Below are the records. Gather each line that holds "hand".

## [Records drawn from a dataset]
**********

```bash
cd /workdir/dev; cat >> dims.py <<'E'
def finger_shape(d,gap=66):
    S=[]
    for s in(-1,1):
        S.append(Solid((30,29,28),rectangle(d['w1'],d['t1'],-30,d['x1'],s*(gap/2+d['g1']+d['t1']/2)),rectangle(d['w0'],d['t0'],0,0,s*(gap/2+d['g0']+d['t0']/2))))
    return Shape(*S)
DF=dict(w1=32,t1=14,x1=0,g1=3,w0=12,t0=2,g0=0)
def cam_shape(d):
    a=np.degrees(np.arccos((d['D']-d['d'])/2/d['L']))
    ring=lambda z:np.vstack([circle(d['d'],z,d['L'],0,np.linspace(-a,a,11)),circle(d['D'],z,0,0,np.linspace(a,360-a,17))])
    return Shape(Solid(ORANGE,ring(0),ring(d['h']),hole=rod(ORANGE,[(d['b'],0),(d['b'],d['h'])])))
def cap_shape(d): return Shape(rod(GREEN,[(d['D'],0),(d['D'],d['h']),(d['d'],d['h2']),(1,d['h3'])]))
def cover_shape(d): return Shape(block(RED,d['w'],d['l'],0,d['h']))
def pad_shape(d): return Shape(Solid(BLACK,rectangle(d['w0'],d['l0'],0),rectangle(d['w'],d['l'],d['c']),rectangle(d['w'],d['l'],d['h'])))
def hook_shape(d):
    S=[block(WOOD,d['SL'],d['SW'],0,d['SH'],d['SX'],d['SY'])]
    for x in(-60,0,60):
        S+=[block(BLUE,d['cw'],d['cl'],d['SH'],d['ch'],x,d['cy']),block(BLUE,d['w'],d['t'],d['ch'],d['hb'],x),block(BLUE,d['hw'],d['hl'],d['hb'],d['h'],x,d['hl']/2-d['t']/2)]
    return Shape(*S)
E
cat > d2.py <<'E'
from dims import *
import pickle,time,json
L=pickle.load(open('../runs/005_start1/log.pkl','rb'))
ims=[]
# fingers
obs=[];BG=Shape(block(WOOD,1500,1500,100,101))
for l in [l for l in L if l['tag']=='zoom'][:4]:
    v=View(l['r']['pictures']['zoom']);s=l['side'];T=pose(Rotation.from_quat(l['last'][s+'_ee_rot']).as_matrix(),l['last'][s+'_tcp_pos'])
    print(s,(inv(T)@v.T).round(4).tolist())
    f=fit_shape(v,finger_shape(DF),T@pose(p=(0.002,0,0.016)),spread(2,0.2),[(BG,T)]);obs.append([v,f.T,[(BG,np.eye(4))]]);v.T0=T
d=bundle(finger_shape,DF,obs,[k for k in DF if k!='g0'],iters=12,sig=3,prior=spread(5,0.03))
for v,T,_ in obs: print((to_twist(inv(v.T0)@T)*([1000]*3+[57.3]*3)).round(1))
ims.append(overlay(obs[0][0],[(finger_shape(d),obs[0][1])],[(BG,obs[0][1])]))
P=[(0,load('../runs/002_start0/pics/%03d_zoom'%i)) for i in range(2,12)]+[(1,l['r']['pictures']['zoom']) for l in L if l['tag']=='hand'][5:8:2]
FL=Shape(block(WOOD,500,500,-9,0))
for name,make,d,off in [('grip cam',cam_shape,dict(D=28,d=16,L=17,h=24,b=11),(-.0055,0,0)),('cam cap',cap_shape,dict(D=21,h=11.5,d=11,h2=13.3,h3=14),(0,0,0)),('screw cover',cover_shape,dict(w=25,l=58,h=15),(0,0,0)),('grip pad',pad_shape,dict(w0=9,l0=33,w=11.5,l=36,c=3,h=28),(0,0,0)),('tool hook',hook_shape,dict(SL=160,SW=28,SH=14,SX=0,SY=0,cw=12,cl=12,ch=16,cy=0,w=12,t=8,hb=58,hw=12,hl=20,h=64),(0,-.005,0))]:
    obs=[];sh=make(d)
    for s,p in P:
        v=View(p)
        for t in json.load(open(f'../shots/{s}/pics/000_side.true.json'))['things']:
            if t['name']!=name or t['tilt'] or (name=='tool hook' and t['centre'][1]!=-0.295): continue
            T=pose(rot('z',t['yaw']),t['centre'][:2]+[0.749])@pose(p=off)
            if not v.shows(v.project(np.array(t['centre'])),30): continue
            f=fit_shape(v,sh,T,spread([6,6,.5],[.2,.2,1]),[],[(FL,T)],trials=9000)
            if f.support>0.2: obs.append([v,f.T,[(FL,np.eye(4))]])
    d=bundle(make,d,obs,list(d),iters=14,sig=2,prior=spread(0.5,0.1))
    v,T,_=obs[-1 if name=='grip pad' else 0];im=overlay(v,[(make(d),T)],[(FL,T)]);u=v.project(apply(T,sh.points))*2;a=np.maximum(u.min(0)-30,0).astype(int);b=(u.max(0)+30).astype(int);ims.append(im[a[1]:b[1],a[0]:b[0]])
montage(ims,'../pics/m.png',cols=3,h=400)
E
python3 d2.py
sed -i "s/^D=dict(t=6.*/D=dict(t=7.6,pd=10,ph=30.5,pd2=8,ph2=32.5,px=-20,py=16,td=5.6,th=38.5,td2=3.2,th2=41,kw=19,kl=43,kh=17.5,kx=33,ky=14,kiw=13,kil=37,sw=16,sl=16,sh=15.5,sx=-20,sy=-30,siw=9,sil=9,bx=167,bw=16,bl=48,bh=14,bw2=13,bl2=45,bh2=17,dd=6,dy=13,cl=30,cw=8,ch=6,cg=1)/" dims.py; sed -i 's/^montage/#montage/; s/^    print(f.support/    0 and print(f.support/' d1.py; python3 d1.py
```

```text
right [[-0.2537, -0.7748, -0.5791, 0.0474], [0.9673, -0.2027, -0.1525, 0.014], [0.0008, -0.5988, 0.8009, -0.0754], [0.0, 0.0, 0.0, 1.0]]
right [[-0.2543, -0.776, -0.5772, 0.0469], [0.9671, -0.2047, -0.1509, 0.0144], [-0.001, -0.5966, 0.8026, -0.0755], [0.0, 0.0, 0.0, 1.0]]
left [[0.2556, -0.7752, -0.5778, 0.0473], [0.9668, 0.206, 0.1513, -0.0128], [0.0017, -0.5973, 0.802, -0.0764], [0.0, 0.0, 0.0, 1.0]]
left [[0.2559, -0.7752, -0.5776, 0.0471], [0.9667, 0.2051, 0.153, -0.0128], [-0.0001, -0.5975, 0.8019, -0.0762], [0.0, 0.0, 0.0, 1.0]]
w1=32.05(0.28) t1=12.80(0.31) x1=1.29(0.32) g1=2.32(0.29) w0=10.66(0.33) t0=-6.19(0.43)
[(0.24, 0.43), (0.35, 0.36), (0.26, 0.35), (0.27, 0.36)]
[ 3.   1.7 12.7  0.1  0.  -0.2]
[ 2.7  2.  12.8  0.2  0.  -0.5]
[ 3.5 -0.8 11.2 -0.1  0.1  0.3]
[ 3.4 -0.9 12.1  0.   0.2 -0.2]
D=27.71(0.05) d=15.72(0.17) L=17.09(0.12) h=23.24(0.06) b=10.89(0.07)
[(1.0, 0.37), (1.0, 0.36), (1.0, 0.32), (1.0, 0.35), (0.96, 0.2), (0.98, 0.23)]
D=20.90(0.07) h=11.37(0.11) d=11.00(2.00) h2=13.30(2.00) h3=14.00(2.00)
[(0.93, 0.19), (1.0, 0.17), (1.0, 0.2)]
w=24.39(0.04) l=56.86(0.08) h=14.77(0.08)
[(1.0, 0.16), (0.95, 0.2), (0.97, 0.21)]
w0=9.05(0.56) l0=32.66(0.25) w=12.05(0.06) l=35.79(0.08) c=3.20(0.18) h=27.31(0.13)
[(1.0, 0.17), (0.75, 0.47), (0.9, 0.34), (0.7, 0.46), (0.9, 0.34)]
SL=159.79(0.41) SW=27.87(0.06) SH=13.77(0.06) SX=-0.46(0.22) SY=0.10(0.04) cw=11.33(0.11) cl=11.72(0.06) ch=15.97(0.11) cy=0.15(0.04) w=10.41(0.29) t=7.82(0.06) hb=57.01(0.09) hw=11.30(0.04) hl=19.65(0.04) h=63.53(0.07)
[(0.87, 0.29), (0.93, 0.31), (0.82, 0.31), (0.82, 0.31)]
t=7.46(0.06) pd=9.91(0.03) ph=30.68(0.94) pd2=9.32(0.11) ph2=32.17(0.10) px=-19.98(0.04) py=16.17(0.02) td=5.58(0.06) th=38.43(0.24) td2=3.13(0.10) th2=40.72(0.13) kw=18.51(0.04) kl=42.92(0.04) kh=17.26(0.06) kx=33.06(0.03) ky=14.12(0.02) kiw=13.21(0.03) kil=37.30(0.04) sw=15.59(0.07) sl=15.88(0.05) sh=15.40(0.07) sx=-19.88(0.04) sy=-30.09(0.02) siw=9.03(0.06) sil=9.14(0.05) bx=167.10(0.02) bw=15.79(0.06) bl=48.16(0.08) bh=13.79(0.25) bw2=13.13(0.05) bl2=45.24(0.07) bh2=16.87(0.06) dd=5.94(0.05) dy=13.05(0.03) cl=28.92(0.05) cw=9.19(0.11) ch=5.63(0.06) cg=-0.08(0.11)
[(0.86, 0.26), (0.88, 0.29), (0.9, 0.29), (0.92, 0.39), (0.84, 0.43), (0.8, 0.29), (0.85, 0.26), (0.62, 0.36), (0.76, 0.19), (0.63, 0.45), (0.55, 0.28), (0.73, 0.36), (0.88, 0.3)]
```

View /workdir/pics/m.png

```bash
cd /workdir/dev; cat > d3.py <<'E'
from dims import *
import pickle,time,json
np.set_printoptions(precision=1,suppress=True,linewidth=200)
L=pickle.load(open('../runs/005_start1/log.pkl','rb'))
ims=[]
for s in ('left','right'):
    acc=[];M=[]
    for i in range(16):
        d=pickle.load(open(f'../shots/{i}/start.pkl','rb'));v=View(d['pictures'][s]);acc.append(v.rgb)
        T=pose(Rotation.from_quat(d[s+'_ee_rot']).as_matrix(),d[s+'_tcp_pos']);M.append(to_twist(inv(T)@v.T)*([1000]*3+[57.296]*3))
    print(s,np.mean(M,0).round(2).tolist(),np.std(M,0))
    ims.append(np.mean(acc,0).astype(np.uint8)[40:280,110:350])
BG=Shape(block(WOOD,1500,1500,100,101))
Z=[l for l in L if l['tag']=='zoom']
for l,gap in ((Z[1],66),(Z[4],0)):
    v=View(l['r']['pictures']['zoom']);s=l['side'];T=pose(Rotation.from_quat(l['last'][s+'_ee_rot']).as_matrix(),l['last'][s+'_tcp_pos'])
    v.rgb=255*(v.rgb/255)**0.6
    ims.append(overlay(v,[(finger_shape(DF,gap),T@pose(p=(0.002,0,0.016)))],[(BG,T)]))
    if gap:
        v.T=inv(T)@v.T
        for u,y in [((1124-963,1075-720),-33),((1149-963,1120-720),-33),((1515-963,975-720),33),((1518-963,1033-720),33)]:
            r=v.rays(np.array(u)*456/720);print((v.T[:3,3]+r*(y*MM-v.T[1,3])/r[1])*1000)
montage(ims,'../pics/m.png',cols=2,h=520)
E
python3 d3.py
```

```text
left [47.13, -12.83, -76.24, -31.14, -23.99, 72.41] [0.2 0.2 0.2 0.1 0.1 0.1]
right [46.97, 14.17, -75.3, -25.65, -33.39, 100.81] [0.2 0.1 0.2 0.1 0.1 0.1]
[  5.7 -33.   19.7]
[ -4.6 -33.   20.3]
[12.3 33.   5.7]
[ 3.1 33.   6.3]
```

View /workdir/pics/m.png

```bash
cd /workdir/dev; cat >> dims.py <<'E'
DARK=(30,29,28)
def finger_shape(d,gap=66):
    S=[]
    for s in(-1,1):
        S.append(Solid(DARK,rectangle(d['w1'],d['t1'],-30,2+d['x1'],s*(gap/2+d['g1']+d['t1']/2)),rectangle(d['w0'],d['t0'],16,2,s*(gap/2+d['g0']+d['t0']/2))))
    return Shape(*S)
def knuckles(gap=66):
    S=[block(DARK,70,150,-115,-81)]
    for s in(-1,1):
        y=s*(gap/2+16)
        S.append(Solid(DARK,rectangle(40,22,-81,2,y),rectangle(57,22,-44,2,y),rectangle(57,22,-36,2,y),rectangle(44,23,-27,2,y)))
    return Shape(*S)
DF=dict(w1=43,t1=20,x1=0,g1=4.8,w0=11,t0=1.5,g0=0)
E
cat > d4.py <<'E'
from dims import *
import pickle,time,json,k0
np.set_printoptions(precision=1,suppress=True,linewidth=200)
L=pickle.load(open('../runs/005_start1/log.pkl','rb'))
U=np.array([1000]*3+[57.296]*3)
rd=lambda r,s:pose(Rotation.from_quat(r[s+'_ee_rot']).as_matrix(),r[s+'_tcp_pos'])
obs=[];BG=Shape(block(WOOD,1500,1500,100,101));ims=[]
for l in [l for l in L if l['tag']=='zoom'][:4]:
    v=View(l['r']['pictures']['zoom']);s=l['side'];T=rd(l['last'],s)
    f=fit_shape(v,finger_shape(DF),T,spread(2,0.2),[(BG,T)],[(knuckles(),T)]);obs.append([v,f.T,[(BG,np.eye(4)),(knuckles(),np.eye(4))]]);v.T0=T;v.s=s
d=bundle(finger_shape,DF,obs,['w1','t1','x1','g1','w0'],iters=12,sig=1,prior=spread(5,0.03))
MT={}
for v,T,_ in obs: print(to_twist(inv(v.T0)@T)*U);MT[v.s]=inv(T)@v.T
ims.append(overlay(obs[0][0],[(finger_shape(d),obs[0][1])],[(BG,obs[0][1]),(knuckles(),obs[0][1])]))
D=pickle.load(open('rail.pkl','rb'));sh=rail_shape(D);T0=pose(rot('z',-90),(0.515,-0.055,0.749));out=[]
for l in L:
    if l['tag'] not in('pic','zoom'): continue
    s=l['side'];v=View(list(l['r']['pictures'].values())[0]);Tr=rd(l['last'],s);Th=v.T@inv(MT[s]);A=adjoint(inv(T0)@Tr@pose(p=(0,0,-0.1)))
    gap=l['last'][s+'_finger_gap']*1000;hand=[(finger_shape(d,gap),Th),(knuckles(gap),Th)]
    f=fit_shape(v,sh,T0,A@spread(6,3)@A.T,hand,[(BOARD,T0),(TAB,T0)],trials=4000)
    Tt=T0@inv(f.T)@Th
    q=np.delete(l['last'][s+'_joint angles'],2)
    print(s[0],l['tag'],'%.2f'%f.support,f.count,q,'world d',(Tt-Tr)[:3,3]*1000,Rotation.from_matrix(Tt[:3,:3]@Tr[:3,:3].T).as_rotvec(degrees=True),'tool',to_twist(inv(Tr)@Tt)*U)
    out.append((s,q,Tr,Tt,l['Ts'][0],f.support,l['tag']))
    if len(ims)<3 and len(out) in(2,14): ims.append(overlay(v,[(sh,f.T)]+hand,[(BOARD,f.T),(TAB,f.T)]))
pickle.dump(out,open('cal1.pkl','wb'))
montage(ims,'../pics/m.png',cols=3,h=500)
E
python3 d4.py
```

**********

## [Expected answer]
P=[(0,load('../runs/002_start0/pics/%03d_zoom'%i)) for i in range(2,12)]+[(1,l['r']['pictures']['zoom']) for l in L if l['tag']=='hand'][5:8:2]
    gap=l['last'][s+'_finger_gap']*1000;hand=[(finger_shape(d,gap),Th),(knuckles(gap),Th)]
    f=fit_shape(v,sh,T0,A@spread(6,3)@A.T,hand,[(BOARD,T0),(TAB,T0)],trials=4000)
    if len(ims)<3 and len(out) in(2,14): ims.append(overlay(v,[(sh,f.T)]+hand,[(BOARD,f.T),(TAB,f.T)]))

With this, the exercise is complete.